In addition to its continental debut, Chiaramonte Films, Inc. has made public that *Young & Cursed* will also be distributed abroad, spreading the horror to viewers around the world.


Make sure to see this gripping ride through nightmares. Brace yourself for *Young & Cursed* this fall premiere to acknowledge these fearful discoveries about the soul.


For director insights, special features, and updates from those who lived it, follow @YoungAndCursedFilm across your socials and visit our film’s homepage.

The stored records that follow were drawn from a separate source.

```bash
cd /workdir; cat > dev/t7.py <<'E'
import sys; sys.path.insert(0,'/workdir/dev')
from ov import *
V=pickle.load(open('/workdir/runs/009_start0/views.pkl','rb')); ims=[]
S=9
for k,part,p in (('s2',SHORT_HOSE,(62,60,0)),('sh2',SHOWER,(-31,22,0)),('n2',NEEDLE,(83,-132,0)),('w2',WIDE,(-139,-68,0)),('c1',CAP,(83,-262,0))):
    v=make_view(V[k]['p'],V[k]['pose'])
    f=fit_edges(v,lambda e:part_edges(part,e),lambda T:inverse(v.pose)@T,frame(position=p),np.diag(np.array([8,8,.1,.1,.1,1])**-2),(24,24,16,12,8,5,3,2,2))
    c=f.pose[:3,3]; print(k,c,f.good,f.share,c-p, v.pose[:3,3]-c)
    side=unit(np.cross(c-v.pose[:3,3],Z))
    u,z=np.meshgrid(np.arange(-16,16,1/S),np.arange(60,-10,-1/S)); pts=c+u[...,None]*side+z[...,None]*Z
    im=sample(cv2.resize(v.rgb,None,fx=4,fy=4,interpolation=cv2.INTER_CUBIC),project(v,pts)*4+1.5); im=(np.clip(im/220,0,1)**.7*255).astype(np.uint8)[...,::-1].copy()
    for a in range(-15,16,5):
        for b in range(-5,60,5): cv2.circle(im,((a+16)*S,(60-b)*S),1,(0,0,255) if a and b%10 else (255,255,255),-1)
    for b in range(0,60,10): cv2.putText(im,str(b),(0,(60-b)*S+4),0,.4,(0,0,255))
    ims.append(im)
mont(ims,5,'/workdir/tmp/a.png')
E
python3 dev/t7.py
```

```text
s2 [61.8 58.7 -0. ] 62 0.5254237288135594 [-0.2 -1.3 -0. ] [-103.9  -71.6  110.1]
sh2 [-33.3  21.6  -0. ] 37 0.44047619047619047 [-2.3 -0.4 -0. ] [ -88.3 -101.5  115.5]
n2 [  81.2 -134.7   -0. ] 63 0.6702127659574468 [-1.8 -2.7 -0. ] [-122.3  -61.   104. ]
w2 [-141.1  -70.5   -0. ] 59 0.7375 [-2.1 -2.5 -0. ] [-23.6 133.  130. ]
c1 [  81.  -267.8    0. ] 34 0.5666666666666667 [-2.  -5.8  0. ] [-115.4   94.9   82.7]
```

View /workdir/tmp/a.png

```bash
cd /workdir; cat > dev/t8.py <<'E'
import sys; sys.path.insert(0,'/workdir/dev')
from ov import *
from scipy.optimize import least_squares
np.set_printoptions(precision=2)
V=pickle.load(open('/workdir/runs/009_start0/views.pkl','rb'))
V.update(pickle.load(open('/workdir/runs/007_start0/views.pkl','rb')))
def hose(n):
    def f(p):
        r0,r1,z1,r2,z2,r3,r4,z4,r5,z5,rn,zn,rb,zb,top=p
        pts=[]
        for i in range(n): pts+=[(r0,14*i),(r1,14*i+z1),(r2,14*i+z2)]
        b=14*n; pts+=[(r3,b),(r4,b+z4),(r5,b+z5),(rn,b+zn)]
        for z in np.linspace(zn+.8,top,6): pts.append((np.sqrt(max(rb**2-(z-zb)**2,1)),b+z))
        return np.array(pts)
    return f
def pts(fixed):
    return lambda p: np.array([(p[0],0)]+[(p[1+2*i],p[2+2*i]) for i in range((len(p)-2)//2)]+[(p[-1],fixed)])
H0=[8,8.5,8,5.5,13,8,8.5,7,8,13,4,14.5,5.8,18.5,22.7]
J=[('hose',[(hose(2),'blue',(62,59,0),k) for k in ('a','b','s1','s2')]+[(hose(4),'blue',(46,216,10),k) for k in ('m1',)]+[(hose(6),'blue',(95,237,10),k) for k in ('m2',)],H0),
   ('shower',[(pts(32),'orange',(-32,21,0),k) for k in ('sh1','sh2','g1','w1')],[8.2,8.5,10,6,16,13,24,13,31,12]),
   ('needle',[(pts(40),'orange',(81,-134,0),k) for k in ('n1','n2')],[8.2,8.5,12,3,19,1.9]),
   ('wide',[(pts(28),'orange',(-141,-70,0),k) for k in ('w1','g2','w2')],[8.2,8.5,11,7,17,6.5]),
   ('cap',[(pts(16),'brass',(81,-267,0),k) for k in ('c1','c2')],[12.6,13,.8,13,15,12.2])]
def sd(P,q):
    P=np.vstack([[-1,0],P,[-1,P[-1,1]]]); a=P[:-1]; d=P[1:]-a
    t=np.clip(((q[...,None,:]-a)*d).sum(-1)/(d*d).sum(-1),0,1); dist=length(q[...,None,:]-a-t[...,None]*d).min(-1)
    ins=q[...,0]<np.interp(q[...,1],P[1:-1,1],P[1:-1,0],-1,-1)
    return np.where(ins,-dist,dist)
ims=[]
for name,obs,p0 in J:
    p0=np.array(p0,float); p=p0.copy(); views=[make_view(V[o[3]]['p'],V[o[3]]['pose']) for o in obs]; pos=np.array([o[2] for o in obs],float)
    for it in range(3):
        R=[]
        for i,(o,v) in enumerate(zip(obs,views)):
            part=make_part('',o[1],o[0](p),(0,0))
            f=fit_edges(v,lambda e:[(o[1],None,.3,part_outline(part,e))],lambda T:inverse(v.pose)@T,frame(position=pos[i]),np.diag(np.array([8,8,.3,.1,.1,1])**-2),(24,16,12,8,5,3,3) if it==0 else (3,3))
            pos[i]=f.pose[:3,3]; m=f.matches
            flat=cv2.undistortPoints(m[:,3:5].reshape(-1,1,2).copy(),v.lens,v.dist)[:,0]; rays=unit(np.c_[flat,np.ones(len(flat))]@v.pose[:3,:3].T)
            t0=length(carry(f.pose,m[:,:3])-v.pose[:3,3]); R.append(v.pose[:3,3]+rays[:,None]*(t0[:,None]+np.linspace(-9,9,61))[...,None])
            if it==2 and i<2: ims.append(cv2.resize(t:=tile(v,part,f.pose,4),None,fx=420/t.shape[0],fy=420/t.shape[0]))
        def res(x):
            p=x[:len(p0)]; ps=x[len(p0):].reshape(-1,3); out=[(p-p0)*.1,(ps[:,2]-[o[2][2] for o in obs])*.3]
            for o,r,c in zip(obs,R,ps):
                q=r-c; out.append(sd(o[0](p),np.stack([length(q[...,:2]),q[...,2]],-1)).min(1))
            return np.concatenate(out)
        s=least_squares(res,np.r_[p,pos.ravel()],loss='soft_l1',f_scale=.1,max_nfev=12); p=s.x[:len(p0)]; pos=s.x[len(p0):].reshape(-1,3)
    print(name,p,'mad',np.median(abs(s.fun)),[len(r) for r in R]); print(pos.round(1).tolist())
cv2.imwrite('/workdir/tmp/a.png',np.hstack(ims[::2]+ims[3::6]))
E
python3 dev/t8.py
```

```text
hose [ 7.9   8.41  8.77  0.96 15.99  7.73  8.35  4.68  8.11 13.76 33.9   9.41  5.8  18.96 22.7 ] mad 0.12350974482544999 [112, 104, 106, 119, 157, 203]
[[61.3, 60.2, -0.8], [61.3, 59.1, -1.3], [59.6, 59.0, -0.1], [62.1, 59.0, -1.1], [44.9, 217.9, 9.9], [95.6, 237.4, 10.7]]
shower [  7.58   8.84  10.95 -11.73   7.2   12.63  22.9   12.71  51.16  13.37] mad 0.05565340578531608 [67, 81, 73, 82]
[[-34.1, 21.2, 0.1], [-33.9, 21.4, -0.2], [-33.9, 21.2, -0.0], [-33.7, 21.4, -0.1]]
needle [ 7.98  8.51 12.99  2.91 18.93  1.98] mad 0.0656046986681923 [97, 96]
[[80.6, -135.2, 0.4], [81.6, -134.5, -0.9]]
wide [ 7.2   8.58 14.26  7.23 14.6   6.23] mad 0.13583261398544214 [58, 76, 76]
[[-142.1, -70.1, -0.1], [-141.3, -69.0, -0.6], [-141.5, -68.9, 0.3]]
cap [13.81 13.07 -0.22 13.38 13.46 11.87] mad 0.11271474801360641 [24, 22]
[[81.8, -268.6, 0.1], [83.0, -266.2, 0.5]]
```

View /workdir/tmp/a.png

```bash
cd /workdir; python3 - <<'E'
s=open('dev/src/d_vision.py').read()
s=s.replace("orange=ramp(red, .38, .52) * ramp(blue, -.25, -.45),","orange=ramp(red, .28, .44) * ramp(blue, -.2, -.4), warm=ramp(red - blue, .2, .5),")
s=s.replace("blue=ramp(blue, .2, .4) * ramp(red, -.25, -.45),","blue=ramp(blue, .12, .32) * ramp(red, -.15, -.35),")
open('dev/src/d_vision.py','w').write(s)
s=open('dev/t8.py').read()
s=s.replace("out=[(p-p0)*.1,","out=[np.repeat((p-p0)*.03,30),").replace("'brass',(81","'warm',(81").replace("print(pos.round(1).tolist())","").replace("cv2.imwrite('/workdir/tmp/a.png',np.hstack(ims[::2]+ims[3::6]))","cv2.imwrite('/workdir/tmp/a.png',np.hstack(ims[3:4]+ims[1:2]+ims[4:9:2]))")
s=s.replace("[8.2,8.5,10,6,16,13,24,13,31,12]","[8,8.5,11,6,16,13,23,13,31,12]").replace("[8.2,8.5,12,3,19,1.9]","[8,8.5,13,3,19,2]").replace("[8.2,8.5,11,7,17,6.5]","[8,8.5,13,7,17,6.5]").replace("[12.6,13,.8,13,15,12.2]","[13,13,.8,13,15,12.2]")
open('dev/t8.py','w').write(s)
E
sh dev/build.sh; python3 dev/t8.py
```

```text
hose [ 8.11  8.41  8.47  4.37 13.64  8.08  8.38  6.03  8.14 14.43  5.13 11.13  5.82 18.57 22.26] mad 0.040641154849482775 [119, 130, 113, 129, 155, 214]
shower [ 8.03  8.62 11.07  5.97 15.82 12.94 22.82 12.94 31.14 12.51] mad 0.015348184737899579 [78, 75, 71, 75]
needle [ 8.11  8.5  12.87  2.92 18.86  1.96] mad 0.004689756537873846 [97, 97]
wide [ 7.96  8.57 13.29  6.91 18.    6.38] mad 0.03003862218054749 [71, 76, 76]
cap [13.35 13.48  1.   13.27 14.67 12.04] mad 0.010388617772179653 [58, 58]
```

Current horror’s watershed moment: the 2025 season stateside slate melds biblical-possession ideas, underground frights, plus brand-name tremors

Spanning survivor-centric dread grounded in primordial scripture and including legacy revivals in concert with acutely observed indies, 2025 stands to become the most variegated plus strategic year since the mid-2010s.

The 2025 horror calendar is not merely full, it is methodical. studio powerhouses bookend the months with franchise anchors, while SVOD players saturate the fall with new voices alongside archetypal fear. Across the art-house lane, the artisan tier is catching the uplift from a record 2024 festival run. Because Halloween stands as the showcase, the other windows are mapped with care. The September, October gauntlet has become standard, notably this year, bookings reach January, spring, and mid-summer. Crowds are ready, studios are intentional, so 2025 could register as the most purpose-built year yet.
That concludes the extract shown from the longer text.